Figure 3. — (a) *In situ* and TC NO₂ readings from the RV *Onnuri* during KORUS-OC. Case study periods indicated. (b) Coincident surface and PSI TC NO₂ measurements and linear least squares best fit lines for Case Study1 (red), 2 (black), and 3 (blue). The remainder of the coincident NO₂ measurements are shown with open circles.

Since the Duncan et al. (2016) study with OMI, the Sentinel 5 Precursor (S5P) TROPOMI has become operational. With increased resolution over OMI (~5–6 times greater at nadir) S5P makes it easier to follow local and wide-area changes in TC NO₂ as well as other pollutants, e.g. HCHO and SO₂ [Veefkind et al., 2012; van Geffen et al., 2018]. The east Asian Geostationary Environment Monitoring Spectrometer (GEMS) instrument as part of KOMPSAT will be launched by a South Korean consortium (KARI (Korea Aerospace Research Institute), KMA (Korea Meteorological Administration) and NMSC (National Meteorological Satellite Center)) within a year or so, providing TC O₃, NO_2, SO₂ and HCHO approximately hourly during daylight hours.

Accurate attribution of TC NO₂ (or O₃, NO₂ or HCHO) to the column in the mixed or boundary layer (BL) depends on separation of stratospheric and tropospheric column amounts. Even when the stratospheric column has been removed, the relationship of satellite tropospheric column NO₂ to surface NO₂, which is an irritating pollutant and often the dominant source of surface ozone, can be complex [Knepp et al., 2015; Kollonige et al. 2018; Reed et al., 2015]. Thus, there is a need for independent verification of the satellite column amount and parallel measurement of surface NO₂. Among a number of ground-based spectrometric approaches to TC NO₂ [Piters et al., 2012; Kreher et al., 2017] is the Pandora Spectrometer Instrument (PSI).
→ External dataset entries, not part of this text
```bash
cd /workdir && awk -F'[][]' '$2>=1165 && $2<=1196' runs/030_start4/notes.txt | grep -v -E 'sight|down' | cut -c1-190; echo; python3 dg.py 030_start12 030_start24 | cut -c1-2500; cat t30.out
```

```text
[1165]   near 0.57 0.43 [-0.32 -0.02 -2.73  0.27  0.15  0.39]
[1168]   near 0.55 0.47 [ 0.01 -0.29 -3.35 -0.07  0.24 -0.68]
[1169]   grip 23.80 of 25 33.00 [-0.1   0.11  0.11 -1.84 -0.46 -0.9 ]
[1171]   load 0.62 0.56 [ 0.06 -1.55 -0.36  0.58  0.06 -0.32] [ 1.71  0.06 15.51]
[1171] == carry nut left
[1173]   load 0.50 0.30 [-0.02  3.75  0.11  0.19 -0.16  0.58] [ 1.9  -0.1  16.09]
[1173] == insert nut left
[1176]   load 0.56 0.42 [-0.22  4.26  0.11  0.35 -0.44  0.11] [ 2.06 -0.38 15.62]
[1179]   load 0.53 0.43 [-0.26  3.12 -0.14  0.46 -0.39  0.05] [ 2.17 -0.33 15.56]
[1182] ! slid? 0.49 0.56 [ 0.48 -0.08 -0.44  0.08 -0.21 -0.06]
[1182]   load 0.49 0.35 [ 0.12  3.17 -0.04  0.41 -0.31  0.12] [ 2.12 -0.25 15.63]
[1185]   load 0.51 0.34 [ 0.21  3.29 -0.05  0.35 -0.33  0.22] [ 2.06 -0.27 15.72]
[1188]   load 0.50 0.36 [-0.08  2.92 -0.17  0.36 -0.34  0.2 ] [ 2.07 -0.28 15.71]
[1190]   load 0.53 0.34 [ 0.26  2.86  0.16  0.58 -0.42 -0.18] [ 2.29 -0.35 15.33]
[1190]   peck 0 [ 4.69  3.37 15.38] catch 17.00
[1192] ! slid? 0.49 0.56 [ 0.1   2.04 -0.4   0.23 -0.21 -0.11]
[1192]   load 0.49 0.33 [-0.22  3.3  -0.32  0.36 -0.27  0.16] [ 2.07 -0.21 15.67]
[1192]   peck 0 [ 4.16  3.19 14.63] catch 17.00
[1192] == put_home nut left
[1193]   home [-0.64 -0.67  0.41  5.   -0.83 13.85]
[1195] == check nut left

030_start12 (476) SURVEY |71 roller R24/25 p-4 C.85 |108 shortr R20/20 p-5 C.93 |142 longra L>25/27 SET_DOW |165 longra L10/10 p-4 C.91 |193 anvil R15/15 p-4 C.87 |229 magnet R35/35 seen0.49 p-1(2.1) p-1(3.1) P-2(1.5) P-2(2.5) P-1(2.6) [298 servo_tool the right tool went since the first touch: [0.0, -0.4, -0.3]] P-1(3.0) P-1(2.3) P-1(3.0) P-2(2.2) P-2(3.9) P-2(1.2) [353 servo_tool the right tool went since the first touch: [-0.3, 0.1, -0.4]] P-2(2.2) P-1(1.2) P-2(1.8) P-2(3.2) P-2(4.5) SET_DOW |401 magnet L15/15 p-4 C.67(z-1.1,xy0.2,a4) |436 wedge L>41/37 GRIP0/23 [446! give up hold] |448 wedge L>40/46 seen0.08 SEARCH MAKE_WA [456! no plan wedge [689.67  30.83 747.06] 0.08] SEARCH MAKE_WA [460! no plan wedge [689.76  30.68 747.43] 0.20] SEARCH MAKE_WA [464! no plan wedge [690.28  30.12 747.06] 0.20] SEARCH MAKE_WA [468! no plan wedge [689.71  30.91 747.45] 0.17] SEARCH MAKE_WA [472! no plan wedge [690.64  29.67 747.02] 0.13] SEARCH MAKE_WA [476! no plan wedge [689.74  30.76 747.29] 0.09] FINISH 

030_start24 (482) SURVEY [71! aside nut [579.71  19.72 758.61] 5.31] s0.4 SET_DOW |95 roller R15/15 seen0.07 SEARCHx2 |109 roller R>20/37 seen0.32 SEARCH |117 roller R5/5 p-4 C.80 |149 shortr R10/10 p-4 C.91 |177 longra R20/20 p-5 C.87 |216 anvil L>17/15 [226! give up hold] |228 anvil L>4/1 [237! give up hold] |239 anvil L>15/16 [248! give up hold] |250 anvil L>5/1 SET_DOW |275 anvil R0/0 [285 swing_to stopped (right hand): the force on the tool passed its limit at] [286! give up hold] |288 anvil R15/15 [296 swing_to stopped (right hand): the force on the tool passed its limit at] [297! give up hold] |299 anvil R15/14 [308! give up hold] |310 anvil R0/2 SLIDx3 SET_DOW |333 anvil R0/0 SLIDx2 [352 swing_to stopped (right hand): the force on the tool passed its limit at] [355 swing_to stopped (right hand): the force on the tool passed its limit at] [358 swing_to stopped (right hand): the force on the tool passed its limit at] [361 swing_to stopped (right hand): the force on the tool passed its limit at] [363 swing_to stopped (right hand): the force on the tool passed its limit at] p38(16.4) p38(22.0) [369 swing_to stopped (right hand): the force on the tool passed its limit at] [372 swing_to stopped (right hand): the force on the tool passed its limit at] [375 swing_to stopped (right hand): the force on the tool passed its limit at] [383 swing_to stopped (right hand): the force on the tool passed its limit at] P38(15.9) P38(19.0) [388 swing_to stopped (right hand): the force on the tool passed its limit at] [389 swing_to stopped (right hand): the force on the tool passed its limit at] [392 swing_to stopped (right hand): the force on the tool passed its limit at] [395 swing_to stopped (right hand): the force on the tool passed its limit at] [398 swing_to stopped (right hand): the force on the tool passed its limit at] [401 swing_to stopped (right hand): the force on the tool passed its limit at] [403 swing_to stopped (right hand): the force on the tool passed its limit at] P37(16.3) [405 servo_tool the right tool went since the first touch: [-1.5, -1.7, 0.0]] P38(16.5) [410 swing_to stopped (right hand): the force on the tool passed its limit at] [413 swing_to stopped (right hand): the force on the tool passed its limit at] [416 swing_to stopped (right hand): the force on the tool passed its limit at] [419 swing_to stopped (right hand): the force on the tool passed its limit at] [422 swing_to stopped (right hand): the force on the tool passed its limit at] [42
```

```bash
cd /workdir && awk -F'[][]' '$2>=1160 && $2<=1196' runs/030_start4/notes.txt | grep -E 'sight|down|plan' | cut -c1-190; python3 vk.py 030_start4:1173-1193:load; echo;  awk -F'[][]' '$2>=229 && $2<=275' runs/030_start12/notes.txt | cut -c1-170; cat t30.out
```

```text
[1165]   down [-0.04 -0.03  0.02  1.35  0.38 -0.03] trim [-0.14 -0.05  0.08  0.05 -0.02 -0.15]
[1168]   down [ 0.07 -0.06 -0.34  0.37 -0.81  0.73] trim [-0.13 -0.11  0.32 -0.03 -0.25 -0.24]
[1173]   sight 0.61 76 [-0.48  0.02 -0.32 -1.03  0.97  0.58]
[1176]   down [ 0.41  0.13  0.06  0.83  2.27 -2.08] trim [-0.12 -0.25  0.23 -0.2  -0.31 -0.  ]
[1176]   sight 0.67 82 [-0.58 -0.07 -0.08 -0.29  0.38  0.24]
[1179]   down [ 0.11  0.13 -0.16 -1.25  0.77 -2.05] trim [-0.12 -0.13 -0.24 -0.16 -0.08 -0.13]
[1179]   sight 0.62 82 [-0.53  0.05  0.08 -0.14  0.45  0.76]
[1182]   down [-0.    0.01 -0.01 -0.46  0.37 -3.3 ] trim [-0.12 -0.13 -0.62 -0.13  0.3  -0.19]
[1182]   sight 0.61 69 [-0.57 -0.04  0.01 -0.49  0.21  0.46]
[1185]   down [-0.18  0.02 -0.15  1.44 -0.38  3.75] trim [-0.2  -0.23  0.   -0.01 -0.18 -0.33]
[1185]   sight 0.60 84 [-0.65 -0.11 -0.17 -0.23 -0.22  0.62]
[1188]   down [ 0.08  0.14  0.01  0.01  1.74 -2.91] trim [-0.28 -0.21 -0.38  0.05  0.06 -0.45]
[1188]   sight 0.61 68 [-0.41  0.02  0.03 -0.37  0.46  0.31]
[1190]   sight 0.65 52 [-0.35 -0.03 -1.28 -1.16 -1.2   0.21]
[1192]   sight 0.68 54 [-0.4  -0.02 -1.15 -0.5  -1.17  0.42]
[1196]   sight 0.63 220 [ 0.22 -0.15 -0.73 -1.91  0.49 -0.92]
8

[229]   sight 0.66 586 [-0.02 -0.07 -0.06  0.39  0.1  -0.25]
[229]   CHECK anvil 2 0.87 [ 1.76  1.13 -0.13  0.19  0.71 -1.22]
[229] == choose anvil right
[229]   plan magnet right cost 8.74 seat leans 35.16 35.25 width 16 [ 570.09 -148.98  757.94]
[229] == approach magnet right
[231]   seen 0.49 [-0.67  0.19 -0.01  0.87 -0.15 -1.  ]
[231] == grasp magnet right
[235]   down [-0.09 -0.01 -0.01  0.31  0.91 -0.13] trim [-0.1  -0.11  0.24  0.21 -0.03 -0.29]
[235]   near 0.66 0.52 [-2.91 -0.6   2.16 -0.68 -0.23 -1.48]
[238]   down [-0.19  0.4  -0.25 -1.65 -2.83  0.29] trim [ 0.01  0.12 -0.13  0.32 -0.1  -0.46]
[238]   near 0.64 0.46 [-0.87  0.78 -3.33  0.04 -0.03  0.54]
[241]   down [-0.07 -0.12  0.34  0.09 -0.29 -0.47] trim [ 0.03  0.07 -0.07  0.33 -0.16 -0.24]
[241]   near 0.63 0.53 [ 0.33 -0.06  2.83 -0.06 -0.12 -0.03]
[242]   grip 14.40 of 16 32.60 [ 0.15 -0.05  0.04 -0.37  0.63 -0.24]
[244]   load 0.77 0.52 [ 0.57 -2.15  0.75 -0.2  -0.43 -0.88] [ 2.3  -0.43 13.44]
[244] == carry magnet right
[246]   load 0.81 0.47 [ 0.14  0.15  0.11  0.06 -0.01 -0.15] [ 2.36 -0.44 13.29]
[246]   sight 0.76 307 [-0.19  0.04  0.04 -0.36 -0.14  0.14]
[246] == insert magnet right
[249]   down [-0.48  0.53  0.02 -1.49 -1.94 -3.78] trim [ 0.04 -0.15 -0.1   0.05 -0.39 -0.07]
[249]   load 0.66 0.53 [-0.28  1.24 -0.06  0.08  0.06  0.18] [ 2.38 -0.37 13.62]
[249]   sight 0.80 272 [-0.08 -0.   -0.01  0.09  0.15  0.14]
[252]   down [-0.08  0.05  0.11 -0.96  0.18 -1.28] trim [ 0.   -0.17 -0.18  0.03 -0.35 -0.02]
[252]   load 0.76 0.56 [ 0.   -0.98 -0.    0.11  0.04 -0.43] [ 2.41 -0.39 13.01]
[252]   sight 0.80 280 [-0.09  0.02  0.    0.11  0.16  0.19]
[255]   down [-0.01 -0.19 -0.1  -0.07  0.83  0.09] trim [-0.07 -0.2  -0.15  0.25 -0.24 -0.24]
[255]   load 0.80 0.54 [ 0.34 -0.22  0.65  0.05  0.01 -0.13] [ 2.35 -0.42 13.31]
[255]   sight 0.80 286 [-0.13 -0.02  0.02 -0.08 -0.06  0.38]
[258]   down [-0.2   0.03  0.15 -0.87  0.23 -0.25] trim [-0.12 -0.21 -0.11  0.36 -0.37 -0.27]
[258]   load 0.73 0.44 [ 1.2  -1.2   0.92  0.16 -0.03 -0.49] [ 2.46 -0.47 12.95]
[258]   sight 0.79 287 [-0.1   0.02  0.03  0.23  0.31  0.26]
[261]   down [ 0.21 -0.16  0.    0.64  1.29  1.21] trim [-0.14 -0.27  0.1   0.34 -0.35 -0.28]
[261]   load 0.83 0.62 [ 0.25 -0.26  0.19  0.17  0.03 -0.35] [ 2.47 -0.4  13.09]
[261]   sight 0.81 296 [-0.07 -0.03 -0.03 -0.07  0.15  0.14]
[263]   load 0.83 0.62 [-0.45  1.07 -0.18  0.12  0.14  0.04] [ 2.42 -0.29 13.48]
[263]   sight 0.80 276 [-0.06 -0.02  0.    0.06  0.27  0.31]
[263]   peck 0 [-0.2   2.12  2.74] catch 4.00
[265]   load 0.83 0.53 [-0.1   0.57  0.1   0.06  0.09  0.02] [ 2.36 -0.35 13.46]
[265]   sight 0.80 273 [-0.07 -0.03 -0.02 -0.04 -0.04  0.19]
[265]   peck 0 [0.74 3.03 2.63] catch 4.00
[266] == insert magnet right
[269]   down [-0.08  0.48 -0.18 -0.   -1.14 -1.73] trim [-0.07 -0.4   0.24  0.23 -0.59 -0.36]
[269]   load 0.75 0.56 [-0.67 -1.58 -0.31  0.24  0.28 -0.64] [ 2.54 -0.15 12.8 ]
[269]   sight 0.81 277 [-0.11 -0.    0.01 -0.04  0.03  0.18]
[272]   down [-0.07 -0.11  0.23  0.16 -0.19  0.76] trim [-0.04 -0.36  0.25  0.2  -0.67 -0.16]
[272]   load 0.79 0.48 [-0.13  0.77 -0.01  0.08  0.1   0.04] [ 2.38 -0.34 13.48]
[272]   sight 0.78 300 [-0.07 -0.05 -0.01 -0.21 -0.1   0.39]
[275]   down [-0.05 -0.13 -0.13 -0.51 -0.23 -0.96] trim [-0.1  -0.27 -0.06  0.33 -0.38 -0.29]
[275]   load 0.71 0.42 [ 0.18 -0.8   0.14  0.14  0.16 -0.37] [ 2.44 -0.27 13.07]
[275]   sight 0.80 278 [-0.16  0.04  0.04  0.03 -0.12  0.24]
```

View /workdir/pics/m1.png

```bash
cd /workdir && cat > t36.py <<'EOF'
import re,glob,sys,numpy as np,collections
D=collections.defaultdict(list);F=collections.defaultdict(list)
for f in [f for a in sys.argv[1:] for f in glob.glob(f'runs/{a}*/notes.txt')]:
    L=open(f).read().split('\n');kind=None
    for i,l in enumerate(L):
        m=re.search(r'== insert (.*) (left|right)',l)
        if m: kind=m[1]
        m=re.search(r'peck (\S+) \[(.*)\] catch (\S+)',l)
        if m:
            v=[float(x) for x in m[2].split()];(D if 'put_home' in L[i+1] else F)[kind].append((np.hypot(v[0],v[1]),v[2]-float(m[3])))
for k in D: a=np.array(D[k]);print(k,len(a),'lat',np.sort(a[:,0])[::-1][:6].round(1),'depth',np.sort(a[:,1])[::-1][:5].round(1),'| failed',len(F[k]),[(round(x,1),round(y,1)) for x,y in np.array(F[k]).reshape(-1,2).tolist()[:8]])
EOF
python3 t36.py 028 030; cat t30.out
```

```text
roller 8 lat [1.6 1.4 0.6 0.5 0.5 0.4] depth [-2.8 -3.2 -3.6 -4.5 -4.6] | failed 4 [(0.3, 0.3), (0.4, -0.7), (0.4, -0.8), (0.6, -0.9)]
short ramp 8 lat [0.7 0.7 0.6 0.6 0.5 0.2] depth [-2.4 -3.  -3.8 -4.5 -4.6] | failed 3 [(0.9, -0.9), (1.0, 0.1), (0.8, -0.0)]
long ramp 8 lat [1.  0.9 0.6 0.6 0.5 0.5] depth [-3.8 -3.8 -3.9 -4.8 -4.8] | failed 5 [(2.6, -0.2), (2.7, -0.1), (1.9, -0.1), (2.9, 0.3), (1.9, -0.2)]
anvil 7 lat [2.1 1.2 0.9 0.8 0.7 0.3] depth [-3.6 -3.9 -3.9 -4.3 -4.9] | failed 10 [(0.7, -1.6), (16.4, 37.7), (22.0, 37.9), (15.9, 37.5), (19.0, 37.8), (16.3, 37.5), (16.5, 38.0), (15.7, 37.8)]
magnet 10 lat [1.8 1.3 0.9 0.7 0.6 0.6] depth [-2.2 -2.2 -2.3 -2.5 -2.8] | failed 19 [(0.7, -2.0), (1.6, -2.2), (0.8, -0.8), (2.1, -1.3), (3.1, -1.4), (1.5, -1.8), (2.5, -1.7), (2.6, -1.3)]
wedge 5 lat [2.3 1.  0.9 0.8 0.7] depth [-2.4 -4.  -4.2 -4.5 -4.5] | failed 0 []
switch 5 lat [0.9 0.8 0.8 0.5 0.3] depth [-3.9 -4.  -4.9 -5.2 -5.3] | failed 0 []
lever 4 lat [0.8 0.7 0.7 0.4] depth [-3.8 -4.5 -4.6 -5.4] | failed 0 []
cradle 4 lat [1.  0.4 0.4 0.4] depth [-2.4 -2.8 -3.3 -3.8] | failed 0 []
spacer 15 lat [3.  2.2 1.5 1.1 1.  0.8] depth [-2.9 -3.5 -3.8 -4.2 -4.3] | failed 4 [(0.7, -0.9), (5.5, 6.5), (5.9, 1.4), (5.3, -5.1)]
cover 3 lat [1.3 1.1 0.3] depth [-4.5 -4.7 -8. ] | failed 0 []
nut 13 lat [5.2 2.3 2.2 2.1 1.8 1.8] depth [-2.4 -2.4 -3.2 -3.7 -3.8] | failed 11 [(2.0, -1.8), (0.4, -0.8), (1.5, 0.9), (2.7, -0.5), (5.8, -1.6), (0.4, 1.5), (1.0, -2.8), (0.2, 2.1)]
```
Recently Herman et al. [2019] surveyed OMI TC NO₂ patterns over six multi-year PSI stations in Korea and the US. The typical mid-year elevated TC NO₂ seen by OMI was confirmed by the ground-based instrument. However, over the sites that are often polluted, e.g., Seoul, Busan, Washington, DC, mean and daily PSI measurements of TC NO₂ exceeded the satellite readings by 50% or more suggesting that satellite measurements of TC NO₂ are not sufficient for estimating air quality.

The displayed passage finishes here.